Título: O embrião e o Supremo
Autor: Barreto, Vicente de Paulo
Fonte: O Globo, 19/05/2007, Opinião, p. 7

É louvável a iniciativa do Supremo Tribunal Federal de provocar uma discussão sobre o embrião antes de tomar uma decisão acerca das pesquisas com células-tronco. Esse tipo de discussão ampla e substantiva sobre o estatuto do embrião faltou quando da votação da lei da biodiversidade, uma lei que foi votada às pressas sob a pressão dos lobbies no Congresso. Tratar numa mesma lei a possibilidade do plantio de soja transgênica e do uso de células-tronco é no mínimo estranho, pois são questões de peso ético muito diferente. Havia pressa na votação sobre a soja transgênica, e aproveitou-se para introduzir na mesma lei a norma sobre o uso de células embrionárias humanas em pesquisas.

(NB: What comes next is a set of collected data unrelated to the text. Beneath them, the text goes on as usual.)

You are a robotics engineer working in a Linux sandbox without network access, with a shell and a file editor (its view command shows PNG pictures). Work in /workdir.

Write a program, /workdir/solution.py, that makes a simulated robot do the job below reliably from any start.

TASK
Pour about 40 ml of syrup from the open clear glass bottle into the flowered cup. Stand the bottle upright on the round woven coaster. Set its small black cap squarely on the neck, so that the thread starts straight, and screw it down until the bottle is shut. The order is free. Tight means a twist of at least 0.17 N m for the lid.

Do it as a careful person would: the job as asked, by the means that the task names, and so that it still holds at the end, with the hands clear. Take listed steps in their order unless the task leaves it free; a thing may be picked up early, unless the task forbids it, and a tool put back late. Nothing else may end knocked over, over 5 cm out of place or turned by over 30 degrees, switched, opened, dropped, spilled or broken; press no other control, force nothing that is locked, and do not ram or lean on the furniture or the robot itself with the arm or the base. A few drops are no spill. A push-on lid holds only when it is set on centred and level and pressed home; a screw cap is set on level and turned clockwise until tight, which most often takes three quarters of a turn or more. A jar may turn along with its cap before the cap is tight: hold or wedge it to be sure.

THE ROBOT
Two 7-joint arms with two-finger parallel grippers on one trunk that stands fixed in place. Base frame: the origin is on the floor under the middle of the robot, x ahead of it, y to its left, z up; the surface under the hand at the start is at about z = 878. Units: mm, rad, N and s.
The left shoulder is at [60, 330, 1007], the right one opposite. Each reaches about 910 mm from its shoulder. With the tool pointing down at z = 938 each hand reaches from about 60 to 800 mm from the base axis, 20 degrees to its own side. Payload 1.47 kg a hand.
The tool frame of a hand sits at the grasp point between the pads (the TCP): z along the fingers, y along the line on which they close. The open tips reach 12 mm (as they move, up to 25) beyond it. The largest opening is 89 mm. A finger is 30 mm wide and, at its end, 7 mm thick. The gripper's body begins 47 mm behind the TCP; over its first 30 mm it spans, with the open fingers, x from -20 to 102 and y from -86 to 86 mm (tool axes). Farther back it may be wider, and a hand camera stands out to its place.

Não houve, então, a coragem para um debate mais sério sobre aspectos que não podem ficar reduzidos ao âmbito jurídico do "pode" ou "não pode" casuístico; um debate, antes de tudo, com enfoque na ética, que vá aos pressupostos antropológicos e simbólicos das ações humanas. Essas ações humanas não respondem apenas a necessidades imediatas, mas passam mensagens de longo prazo que requerem interpretação. Entretanto, para entrar neste debate devem-se abandonar posições e interesses e abordar questões de fato relevantes.

A falta de uma discussão que integre diferentes saberes é sentida no Brasil desde a introdução de novas biotecnologias e sua respectiva legislação. Isto ocorre porque não existe um órgão nacional para a bioética, que promova essa análise com a participação da sociedade. Nessas condições, a discussão fica reduzida a um círculo de especialistas identificados com os cientistas.

Não se pode reduzir um debate que envolve significados simbólicos mais profundos ao puro contexto jurídico: são temas que exigem antes uma abordagem segundo a ética, que não pode ser identificada com a simples normatização jurídica.

Por isso, o debate sobre o embrião não deve ficar circunscrito à comunidade dos cientistas, dos juristas e aos representantes de organismos da sociedade, mas necessita incluir pensadores das áreas de ciências humanas, principalmente a filosofia e a teologia, para que a perspectiva ética seja assegurada.

Em outros países, principalmente os europeus, questões relacionadas às biotecnologias são continuadamente discutidas em profundidade. Por que não se segue, por exemplo, o modelo do Comitê Nacional de Bioética da França, que conduziu, com os diferentes segmentos da sociedade, um exame pormenorizado sobre o estatuto do embrião?

A reflexão sobre a ética nos procedimentos científicos, no Brasil, tem sido substituída pelo exame sociológico, pela regulamentação jurídica e, no caso da biotecnologia, pela opinião de cientistas. E os cientistas - conforme presenciamos na audiência pública, realizada no Supremo Tribunal Federal - não têm uma opinião uniforme sobre a origem da vida e do próprio estatuto do embrião.

Se a religião, na Idade Média, era o princípio de organização social e os seus representantes ditavam normas e definiam dogmas, na Idade Moderna, a ciência e o sistema técnico por ela criado ocupam progressivamente esse lugar de configuração social, povoando o imaginário das pessoas e estabelecendo cânones de comportamento. Os cientistas são os novos sacerdotes que oferecem a salvação e mostram o que se deve crer. Se o Iluminismo, no século XVIII, foi a crítica da onipotência social da religião, a bioética, no século XX, surgiu como um contraponto crítico da onipotência da ciência e da técnica.

Entender, entretanto, a bioética como moderadora dos efeitos, muitas vezes nefastos, do progresso científico seria esvaziá-la de sua função de crítica da ciência e da técnica. O dever fundamental da filosofia, de investigar a natureza do conhecimento e os fundamentos do bem e do mal na sociedade, encontra-se ausente nesse tipo de "bioética", oriunda da opinião de cientistas, sem familiaridade com a problemática da ética contemporânea.

É, portanto, inócuo e inconseqüente promover audiências públicas para, na melhor das hipóteses, delas obter vagas diretrizes para as políticas públicas, como as que serão consagradas nas decisões do Supremo Tribunal Federal.

VICENTE DE PAULO BARRETTO e JOSÉ ROQUE JUNGES são professores da Uerj e da Unisinos.